Fillon s'entoure de "sarkozystes", Baroin incontournable

François Fillon, en quête d'un second souffle après avoir été au bord du renoncement, a dévoilé jeudi les premières recrues de sa nouvelle équipe qui fait la part belle aux "sarkozystes" et confie à François Baroin la difficile mission de rassembler à droite à six semaines du premier tour de la présidentielle. /Photo prise le 8 mars 2017/REUTERS/Charles Platiau

PARIS (Reuters) - François Fillon, en quête d'un second souffle après avoir été au bord du renoncement, a dévoilé jeudi les premières recrues de sa nouvelle équipe qui fait la part belle aux "sarkozystes" et confie à François Baroin la difficile mission de rassembler à droite à six semaines du premier tour de la présidentielle.

Le sénateur-maire (Les Républicains) de Troyes qui, de l'avis de cadres LR, a su habilement s'imposer dans la tourmente judiciaire qui a emporté nombre des soutiens de François Fillon, s'affirme comme une pièce maîtresse pour un candidat toujours fragilisé et sous la menace d'une mise en examen le 15 mars.

Soutien de Nicolas Sarkozy durant la primaire - l'ancien chef de l'Etat en avait fait son Premier ministre putatif -, le président de l'Association des maires de France, 51 ans, a été présenté un temps comme un possible candidat de substitution.

Ce "bébé Chirac" est pressenti pour un ticket avec François Fillon, ce qui induit logiquement le poste de Premier ministre le concernant, même si l'entourage du candidat juge prématurée toute spéculation sur le "shadow cabinet" en préparation.

"MISSILE ANTI-MACRON"

"Un ticket avec Baroin peut donner davantage envie à Nicolas Sarkozy et à ses amis de soutenir François Fillon, ça permet au candidat de s'afficher avec une personnalité plus appréciée de l'opinion publique, mais ça n'efface pas le ticket Macron-Bayrou", estime Gaël Sliman (Odoxa).

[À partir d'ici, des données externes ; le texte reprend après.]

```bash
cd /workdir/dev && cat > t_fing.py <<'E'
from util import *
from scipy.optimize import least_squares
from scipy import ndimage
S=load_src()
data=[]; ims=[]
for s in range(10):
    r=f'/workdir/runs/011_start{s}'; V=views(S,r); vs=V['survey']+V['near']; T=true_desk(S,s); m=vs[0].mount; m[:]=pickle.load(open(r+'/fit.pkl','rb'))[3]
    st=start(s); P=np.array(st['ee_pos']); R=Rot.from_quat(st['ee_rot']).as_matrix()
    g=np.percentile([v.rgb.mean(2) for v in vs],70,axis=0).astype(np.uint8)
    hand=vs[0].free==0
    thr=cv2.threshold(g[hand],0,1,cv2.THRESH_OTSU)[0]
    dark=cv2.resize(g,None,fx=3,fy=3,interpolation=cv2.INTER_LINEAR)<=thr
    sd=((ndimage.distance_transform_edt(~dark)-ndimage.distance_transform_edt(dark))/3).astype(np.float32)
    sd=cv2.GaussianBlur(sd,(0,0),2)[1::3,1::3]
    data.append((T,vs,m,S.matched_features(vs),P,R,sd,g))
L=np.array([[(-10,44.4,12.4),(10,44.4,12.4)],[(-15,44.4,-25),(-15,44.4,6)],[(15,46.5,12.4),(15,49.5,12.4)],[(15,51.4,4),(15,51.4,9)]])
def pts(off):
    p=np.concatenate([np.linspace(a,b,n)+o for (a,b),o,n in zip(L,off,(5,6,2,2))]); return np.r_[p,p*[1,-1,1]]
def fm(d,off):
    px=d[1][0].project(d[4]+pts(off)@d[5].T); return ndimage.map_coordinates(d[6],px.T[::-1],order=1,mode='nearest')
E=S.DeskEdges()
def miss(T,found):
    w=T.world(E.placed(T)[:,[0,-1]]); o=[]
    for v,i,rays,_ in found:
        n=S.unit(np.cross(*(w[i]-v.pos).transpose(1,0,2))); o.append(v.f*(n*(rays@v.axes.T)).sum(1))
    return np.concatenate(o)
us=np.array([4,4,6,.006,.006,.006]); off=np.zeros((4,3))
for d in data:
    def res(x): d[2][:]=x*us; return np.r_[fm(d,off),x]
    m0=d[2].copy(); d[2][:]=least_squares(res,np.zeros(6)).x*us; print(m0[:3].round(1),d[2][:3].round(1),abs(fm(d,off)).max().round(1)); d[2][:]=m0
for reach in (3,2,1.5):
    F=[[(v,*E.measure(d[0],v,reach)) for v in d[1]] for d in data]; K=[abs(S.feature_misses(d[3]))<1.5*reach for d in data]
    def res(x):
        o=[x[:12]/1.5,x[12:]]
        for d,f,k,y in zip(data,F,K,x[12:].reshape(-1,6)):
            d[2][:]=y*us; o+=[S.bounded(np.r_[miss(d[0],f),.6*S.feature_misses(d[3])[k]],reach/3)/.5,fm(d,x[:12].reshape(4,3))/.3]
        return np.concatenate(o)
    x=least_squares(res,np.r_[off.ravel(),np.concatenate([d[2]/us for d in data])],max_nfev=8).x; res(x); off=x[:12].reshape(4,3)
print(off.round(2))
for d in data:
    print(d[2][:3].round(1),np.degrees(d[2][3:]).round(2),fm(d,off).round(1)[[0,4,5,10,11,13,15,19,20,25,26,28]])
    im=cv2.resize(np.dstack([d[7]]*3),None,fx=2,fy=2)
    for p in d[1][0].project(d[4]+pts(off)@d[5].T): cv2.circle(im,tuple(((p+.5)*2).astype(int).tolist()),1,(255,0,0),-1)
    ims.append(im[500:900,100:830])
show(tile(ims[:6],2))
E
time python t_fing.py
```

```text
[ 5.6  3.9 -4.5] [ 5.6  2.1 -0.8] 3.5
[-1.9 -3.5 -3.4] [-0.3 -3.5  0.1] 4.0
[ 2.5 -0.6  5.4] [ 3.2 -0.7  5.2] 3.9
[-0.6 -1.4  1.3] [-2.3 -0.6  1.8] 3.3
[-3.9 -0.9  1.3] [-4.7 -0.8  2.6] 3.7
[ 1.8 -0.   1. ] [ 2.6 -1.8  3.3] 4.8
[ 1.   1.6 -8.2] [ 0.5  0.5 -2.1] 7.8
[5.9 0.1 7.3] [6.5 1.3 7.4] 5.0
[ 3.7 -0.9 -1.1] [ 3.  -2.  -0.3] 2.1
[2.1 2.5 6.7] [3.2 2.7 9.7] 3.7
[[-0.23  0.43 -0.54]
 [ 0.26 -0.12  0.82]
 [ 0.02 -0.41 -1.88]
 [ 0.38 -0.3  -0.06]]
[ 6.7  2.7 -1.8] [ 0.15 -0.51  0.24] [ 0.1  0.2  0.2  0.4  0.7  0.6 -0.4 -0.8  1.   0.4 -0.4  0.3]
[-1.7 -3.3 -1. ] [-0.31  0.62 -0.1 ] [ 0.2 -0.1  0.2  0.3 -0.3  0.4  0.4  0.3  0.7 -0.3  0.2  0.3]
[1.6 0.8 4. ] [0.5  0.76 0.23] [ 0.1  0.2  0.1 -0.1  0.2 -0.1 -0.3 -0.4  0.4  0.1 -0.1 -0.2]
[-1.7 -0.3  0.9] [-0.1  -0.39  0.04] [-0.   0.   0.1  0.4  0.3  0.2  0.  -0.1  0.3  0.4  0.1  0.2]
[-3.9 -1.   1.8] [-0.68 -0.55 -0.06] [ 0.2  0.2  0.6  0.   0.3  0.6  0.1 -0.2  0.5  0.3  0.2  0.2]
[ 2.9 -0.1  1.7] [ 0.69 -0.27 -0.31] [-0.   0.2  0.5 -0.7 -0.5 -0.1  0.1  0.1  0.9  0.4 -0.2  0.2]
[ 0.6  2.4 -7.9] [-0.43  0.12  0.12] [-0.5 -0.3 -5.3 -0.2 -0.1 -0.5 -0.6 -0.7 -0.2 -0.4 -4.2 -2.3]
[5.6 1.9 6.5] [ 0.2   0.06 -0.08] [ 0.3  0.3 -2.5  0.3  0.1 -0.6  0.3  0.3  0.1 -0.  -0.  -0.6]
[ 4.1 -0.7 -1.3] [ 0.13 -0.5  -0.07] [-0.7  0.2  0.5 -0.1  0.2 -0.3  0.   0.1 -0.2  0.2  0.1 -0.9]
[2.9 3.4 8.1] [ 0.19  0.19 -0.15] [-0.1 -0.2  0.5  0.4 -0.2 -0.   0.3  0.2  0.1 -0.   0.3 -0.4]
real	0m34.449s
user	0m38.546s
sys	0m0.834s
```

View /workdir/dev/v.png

Jérôme Fourquet (Ifop) relève que François Baroin "est assez populaire à droite". "Avec son côté moderne et jeune, il peut servir de missile anti-Macron", dit-il pour sa part.

Dans l'Observatoire politique Elabe pour Les Echos et Radio classique publié jeudi, François Baroin gagne cinq points à 28% d'opinions positives. Après une chute vertigineuse dans la précédente mesure, la cote de François Fillon se stabilise à 23% (+1). Chez les sympathisants de la droite et du centre, le candidat est stable à 55% d'opinions positives.

François Fillon, qui s'efforce de colmater les lézardes causées par les défections de dizaines d'élus, veut s'assurer le soutien des centristes de l'UDI. Il doit rencontrer vendredi son président, Jean-Christophe Lagarde.

Le député LR Damien Abad, l'un des rares "lemairistes" à ne pas avoir quitté le navire, appelle les élus à revenir. "La contrepartie, c'est la loyauté et la fidélité et éviter qu'à la première bourrasque on se retrouve avec du monde à nouveau en situation de départ", dit-il.

"PLUS DE CHAPELLES"

Jean-François Copé, qui avait pris ses distances avec François Fillon en raison notamment de son désaccord avec le rassemblement du Trocadéro, a donné le signal du retour jeudi. "L’heure n’est plus aux états d’âme! François Fillon est le candidat de la droite et du centre. Il n’y en a pas et il n’y en aura pas d’autre", écrit-il sur son blog.

Encore sonnés par le renoncement du maire de Bordeaux, les "juppéistes" réfléchissent à leur contribution future à la campagne, pas forcément au sein de l'organigramme.

Même si l'entourage de Nicolas Sarkozy dément toute "tractation" au profit des troupes de l'ancien chef de l'Etat dans les heures décisives qui, le week-end dernier, ont conduit Alain Juppé à renoncer et François Fillon à s'imposer, les "sarkozystes" figurent en position de force dans l'équipe.

Luc Chatel remplace le "lemairiste" Thierry Solère au poste de porte-parole du candidat et présidera les comités de soutien, selon un communiqué. Bruno Retailleau, lieutenant en chef de François Fillon, coordonnera la campagne avec un autre "sarkozyste", Christian Jacob, chef de file des députés LR.

"Il n'y a plus de chapelles. Il y a des électeurs de droite qui veulent gagner", a dit jeudi Luc Chatel à la presse.

"D'autres désignations auront lieu la semaine prochaine", précise le communiqué. Les noms de Laurent Wauquiez, dont Brice Hortefeux souhaite qu'il joue "un rôle majeur", peut-être à la tête de LR, et de Jean-Pierre Raffarin, qui a soutenu Alain Juppé durant la primaire et incarne le droite "humaniste" et "modérée", circulent avec insistance pour des rôles prééminents.